With contract disputes settled, classes start at BTC

Classes at Bellingham Technical College were in session Monday, Sept. 30, after college administrators reached tentative agreements with faculty and staff unions on new contracts.

The Bellingham Education Association, the college’s faculty union, declared a strike on Sept. 24, the first scheduled day of class at BTC, seeking cost-of-living pay increases, better defined workloads and protection against a strategic-enrollment monitoring system recently instituted by the college that teachers considered to be unreasonable surveillance.

Faculty members were joined by the college’s support staff union, the Bellingham Education Support Team, in their work stoppage. Although support staff was not officially on strike, they agreed to honor the faculty’s picket and did not work.

The new contracts are set to be fully ratified by the college’s board of trustees on Monday evening, after which details will be available on BTC’s website, according to the college.

BTC officials scrambled last week to find ways to help students unable to collect financial-aid disbursements, which by federal law cannot be awarded if class is not in session.

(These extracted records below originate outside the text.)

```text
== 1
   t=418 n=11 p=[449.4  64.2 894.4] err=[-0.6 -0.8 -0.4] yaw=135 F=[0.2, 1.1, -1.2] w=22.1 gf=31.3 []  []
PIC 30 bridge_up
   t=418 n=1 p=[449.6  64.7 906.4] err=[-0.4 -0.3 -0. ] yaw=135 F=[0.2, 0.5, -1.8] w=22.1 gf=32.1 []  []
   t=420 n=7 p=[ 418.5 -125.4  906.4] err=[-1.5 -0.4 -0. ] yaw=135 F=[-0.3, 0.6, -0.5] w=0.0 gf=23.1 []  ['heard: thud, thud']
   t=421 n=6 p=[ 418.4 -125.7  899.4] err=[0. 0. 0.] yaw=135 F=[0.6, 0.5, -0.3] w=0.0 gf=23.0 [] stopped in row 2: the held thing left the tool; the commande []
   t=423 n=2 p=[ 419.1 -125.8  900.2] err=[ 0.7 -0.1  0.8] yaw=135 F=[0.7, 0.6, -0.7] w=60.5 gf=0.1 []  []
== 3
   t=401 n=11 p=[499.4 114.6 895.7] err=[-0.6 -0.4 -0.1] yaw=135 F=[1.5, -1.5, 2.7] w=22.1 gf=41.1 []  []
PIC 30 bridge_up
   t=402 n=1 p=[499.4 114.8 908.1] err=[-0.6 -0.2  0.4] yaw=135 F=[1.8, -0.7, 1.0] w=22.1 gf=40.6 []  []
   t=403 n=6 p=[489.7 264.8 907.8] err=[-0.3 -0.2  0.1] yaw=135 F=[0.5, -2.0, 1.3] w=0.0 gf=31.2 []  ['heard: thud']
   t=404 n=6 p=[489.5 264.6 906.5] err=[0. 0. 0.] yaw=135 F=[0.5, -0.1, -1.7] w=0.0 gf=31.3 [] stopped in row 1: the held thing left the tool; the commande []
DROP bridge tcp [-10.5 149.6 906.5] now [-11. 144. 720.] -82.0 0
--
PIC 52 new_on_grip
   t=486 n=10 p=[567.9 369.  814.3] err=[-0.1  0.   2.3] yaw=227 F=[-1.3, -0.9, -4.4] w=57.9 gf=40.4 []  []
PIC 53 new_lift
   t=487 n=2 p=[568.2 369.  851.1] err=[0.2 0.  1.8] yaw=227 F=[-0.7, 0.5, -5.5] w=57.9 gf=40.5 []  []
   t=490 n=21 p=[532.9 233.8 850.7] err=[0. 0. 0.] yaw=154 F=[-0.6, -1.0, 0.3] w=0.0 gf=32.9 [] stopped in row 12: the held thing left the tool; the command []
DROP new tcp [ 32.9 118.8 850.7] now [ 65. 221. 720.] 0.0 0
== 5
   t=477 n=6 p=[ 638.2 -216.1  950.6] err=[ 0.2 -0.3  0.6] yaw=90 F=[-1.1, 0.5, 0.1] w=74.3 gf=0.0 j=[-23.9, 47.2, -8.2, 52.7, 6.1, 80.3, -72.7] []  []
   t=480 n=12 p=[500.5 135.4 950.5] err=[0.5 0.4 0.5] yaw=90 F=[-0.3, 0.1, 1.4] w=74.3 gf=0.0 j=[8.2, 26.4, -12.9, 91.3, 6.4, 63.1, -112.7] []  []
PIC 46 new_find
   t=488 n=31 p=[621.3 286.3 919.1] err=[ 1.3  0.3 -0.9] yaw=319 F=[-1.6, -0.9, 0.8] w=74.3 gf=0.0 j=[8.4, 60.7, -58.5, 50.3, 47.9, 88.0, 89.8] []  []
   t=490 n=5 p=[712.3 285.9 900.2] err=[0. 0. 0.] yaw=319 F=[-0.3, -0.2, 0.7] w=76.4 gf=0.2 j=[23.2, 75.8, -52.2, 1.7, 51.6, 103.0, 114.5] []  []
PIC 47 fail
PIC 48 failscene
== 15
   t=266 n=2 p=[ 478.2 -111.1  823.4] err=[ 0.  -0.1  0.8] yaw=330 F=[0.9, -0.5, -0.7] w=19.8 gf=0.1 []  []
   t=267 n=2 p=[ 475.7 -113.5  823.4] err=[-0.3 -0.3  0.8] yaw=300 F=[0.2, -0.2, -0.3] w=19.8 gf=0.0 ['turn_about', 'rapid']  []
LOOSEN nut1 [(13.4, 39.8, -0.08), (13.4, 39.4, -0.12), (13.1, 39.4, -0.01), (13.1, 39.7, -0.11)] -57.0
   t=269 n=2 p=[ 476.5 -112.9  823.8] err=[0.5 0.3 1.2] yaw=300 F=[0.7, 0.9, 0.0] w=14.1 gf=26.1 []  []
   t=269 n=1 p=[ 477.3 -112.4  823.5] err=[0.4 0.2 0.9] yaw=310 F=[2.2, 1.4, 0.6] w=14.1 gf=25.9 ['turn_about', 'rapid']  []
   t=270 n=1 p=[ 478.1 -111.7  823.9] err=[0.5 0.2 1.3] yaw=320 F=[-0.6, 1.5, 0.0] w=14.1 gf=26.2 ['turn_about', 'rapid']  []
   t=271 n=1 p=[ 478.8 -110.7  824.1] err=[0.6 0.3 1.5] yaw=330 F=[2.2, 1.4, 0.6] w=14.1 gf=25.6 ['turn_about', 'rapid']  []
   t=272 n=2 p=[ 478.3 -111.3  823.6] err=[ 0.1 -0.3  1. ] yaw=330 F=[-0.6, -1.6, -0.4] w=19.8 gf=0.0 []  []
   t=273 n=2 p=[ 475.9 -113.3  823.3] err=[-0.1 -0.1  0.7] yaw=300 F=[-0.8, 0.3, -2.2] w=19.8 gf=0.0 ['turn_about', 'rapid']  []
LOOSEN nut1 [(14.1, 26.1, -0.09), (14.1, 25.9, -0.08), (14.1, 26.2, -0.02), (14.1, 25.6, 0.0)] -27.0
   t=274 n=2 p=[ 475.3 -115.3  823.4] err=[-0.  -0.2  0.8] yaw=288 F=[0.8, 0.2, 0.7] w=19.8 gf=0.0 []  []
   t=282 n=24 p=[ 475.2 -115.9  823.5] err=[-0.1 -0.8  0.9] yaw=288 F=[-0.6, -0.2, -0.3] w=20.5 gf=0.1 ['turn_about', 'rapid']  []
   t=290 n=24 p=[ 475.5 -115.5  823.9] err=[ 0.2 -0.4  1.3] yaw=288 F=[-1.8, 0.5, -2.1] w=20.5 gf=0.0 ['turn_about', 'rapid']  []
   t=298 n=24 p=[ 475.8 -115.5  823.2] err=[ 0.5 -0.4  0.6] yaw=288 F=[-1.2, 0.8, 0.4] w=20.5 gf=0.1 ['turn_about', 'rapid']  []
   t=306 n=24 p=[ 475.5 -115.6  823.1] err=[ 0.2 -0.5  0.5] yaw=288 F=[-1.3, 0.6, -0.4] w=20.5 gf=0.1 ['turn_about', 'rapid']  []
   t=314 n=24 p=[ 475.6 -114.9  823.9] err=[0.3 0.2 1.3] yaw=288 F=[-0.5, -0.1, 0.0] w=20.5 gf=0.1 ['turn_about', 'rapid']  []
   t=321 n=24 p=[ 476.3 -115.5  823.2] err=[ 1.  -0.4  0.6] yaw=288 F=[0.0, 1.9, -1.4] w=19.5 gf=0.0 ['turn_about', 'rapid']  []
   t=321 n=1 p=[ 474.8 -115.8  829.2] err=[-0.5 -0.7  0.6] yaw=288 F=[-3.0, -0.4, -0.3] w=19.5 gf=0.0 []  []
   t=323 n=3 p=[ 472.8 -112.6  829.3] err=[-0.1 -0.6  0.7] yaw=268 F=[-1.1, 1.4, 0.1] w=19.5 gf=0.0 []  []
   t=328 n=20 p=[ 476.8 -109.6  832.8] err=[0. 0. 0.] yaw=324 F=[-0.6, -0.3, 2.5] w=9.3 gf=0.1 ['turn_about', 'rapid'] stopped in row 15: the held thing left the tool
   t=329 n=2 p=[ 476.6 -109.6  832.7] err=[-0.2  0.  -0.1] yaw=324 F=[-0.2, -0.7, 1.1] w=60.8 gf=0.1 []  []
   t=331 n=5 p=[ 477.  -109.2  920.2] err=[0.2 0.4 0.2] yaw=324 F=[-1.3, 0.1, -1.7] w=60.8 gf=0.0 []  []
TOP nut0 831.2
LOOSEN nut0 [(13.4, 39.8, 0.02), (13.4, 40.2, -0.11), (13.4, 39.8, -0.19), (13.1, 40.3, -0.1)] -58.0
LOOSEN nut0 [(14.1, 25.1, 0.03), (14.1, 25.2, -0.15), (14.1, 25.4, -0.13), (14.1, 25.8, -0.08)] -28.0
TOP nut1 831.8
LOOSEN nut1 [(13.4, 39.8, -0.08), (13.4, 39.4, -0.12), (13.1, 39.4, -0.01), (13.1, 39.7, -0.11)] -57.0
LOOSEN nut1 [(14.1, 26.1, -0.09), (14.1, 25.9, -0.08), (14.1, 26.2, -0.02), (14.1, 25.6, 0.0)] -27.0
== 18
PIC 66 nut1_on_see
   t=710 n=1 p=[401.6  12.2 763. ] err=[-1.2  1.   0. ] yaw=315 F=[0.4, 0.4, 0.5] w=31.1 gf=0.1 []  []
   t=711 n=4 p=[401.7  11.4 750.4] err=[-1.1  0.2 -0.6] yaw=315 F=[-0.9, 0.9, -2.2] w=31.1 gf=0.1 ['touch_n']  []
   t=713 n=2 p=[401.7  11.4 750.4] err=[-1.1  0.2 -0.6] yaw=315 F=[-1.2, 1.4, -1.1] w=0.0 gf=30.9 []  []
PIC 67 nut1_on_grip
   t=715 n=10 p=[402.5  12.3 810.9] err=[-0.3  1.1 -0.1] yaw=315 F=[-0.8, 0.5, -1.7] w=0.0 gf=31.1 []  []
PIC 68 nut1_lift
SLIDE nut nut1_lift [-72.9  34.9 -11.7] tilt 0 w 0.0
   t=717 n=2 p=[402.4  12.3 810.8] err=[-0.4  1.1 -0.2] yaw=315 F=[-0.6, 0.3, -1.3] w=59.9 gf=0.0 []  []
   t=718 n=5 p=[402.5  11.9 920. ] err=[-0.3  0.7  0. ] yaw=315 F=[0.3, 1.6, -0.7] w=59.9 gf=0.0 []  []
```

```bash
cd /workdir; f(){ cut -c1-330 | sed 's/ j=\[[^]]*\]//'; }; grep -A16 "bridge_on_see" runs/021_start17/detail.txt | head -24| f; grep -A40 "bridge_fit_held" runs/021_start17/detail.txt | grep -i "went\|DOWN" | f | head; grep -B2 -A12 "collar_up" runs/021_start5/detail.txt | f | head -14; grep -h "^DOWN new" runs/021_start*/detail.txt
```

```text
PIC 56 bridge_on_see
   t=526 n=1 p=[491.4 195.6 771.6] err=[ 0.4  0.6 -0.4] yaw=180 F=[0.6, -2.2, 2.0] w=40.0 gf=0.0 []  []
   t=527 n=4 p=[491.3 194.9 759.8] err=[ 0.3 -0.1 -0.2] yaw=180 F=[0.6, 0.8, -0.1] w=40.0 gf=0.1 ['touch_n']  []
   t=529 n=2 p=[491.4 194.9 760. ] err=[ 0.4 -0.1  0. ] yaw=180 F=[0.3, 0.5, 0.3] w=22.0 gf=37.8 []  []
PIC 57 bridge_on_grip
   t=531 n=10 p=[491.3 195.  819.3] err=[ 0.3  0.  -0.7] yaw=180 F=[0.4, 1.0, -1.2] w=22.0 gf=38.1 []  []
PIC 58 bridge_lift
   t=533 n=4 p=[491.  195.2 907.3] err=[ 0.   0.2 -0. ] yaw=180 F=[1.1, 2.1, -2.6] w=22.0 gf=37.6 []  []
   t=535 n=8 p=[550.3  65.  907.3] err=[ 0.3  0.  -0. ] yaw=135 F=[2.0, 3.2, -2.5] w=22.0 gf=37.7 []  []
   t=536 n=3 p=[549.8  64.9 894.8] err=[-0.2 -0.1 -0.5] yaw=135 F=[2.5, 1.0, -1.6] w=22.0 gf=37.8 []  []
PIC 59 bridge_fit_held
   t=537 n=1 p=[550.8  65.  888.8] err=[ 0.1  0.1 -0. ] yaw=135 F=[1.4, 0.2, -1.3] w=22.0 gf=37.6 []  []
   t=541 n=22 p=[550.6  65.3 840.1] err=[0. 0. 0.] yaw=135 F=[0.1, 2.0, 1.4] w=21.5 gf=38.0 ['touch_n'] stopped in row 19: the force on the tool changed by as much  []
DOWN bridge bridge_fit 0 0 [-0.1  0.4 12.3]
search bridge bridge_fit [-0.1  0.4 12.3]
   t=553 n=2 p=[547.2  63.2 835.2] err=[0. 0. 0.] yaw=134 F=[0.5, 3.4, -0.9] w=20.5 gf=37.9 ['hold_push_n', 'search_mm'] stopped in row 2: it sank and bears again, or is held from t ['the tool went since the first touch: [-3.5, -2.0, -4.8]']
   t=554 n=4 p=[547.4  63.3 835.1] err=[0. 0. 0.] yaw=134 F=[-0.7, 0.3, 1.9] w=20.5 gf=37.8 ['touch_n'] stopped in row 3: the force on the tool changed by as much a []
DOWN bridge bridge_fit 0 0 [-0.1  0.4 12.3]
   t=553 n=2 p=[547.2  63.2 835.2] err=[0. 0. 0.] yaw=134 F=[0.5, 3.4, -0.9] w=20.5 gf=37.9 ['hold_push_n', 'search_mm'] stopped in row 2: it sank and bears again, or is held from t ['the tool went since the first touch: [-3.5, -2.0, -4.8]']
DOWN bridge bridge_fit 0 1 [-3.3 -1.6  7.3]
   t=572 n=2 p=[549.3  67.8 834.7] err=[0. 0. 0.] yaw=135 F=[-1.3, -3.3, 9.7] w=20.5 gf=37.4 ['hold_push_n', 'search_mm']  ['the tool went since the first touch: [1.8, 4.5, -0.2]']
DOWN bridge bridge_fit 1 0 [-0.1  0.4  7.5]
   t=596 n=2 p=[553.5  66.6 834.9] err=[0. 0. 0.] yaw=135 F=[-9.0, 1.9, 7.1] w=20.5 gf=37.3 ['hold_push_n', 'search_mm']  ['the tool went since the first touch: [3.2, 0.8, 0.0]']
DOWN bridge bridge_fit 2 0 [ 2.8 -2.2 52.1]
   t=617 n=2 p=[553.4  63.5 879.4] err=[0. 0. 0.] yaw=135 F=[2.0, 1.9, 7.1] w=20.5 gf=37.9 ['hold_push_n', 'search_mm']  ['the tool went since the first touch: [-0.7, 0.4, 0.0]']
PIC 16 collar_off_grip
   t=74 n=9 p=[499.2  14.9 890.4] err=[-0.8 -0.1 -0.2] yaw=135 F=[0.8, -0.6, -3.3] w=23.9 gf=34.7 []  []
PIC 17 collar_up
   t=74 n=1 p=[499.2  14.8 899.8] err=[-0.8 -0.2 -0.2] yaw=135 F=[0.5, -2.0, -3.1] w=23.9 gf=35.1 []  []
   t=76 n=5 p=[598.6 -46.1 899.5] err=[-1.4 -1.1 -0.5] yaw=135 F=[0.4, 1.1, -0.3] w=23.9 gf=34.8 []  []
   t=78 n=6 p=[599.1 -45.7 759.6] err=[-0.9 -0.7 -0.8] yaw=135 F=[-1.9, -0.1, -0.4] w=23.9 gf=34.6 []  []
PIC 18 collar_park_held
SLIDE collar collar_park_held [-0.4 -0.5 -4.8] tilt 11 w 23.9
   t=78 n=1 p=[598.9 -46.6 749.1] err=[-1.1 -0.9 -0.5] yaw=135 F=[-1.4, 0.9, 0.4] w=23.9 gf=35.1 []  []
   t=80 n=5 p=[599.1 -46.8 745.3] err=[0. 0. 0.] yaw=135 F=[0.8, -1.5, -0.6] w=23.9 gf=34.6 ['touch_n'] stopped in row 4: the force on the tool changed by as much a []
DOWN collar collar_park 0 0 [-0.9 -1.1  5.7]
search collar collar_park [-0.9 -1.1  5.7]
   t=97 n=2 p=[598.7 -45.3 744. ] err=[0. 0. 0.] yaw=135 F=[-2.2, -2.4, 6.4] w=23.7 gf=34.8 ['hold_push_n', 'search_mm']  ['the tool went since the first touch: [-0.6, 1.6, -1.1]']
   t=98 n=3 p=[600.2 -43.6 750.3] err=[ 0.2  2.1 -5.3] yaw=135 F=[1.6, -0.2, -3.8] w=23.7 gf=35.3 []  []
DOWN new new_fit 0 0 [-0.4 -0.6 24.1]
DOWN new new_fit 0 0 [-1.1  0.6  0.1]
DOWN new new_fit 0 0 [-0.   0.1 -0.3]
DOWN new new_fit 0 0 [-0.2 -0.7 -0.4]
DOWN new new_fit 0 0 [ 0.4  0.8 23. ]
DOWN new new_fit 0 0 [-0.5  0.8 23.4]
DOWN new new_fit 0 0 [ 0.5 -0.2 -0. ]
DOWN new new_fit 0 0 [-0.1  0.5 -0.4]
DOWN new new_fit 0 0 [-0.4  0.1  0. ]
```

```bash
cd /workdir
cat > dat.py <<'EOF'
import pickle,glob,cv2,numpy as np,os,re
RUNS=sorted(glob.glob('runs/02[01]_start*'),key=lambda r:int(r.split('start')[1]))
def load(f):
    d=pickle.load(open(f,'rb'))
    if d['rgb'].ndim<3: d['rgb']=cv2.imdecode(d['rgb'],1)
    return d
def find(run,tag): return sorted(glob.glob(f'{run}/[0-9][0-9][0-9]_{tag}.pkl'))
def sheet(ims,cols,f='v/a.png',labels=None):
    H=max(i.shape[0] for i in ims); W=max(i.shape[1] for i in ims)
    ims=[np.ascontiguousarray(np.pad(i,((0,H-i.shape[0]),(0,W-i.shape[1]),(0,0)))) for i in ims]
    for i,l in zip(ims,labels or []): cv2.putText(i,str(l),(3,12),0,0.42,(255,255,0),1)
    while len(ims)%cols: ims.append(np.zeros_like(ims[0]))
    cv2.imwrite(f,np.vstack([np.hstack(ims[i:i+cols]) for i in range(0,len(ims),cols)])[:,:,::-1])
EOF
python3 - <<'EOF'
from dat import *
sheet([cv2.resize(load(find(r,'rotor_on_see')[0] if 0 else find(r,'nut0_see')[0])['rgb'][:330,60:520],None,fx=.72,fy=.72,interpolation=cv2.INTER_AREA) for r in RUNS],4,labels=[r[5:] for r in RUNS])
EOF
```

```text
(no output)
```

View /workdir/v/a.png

The BTC Foundation set up an emergency fund to award temporary grants to students on financial aid needing help with living expenses. The college’s financial aid office also offered letters for students to give to landlords or other relevant parties, explaining the situation and asking for leniency on timely payments.

Contract negotiations between the college and the unions had been going on for nearly a year. Mediators from the Washington State Public Employment Relations Commission  were brought in as the start of the new school year approached and agreements had yet to be reached.

Just hours after the faculty union declared its strike, BTC officials attempted to get an injunction from Whatcom County Superior Court to order teachers to return to work, arguing that the strike was illegal and hurt students. Court Commissioner Fred Heydrich agreed, but he refused to force faculty back to work, telling both sides to continue negotiations in good faith.

The strike was the first public-college faculty strike in Washington state since 1988, according to records from the Washington Education Association, which acts as a parent group to BTC’s faculty union.